Он засеменил прочь, не переставая бормотать себе под нос что-то про доски, трещины и «государственную важность почтовых отправлений». Чадский посмотрел ему вслед, покачал головой и пошёл к себе.
Дома Чадского, как всегда, встретила Бушенька коротким, приветственным фырканьем из-за загородки, и он, прежде чем отправиться спать, непременно заглянул к ней, потрепал по холке, сказал что-то ласковое и лишь после этого, вполне довольный прожитым днём, поднялся к себе, ничуть не подозревая, что городок, в котором он так уютно прижился, совсем скоро увидит кое-что такое, чего не пожелал бы я никому.
Заговор
Пока город ещё досматривал свои последние сны, Терпигорев спускался с крыльца дома Прасковьи Егоровны — тем нетвёрдым, спотыкающимся шагом, каким ходят люди, не смыкавшие глаз всю ночь и уже сомневающиеся, стоят ли они вообще на земле или им это только кажется. Ночь выдалась тяжёлая: под утро жар отступил, дыхание старухи выровнялось, и она, к собственному изумлению не меньше, чем к изумлению доктора, потребовала себе морсу да принялась ворчать на племянницу за плохо взбитую подушку — верный знак, что жить будет, вопреки всем вчерашним опасениям.

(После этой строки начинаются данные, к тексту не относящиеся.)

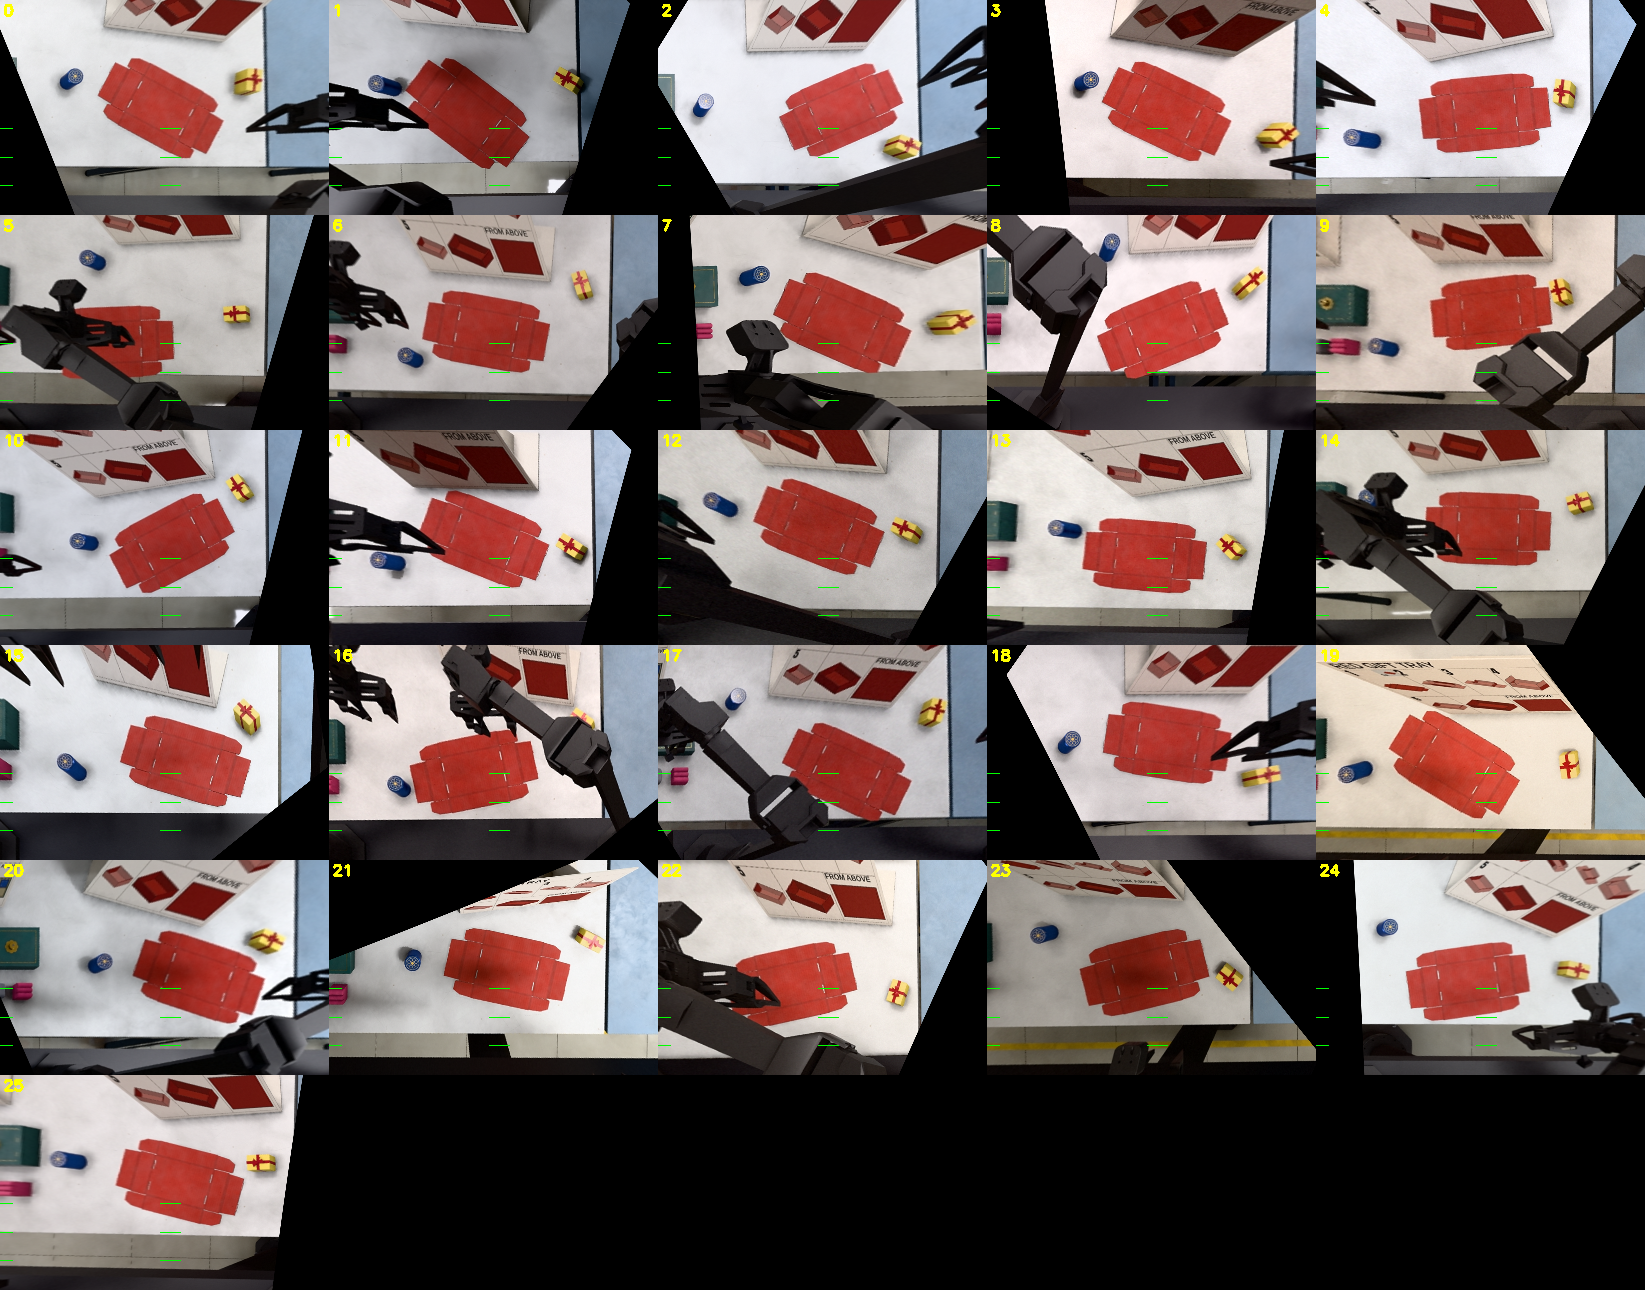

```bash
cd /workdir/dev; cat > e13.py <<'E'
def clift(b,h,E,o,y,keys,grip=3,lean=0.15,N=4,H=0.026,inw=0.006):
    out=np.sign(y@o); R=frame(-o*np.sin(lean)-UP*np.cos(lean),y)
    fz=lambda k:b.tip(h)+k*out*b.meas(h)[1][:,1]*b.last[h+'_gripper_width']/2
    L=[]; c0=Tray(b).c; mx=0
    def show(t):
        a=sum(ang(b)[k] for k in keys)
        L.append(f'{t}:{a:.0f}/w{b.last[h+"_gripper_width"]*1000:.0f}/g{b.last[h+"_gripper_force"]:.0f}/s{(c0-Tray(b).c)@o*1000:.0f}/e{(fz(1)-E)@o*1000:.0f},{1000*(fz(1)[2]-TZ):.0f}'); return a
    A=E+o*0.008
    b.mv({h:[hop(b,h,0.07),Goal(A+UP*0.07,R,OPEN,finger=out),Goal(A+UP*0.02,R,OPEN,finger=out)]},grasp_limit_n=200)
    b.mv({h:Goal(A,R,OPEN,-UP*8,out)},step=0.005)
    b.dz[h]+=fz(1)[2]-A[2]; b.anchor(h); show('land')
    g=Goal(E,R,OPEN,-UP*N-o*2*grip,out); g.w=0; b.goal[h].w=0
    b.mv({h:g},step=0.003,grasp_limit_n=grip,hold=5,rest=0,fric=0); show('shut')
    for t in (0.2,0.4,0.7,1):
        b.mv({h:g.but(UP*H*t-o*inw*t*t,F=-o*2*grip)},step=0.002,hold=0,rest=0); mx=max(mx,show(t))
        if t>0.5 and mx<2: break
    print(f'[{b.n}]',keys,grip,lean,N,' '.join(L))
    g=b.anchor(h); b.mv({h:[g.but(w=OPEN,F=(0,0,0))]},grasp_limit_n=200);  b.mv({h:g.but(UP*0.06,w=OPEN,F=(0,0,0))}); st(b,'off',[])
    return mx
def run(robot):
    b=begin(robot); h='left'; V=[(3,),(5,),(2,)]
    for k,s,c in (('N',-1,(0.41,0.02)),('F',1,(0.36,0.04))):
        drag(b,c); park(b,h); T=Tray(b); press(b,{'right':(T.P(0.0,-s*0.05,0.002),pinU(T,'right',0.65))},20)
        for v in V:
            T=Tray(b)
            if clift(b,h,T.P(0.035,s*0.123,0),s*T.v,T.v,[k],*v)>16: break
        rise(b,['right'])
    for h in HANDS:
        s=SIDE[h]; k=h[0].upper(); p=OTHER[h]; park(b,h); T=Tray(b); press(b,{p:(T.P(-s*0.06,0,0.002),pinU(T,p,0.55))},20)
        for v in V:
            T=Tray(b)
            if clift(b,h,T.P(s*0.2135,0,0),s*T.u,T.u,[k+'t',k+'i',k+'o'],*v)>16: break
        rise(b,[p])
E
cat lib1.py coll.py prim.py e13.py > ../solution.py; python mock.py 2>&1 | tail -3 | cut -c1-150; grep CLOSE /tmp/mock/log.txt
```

Александр Модестович потёр переносицу — жест, въевшийся в него, словно ржавчина в старый топор, — велел племяннице не отходить от постели до самого его возвращения и, уже на пороге, машинально проверил в саквояже, всё ли на месте, хотя делал это же самое уже дважды и знал заранее, что найдёт всё в том же порядке. Порядок этот, впрочем, был едва ли не единственным, что оставалось при нём неизменным: сюртук измялся, воротничок пожелтел от пота и бессонницы, а руки, только что державшие чужую жизнь на весу, дрожали теперь мелкой, почти незаметной дрожью — усталостью, не страхом. Он шёл той улицей, что вела мимо дома Чадского. Ставни там ещё стояли закрытые, и доктор подумал мельком, без всякой зависти, что ротмистру, должно быть, снятся сны спокойные, не в пример его собственным. Спать ему оставалось часа четыре, не больше, а после снова к больным, потому что болезни, в отличие от людей, отпусков себе не устраивают.
Часом позже, когда солнце поднялось уже настолько, что грело, а не просто светило, ставни в доме Чадского наконец отворились. Утро выдалось из тех, какие человек простой назовёт просто погожим, а человек с претензией на слог — «утром, будто нарочно вылепленным для безделья»: не жарко, не сыро, воздух чист, и только за сараем чёрные курочки переговаривались о своём курином, будто и у них там имелся собственный трактир «Зёрнышко» да свои сплетни про ограбление какого-нибудь курятника.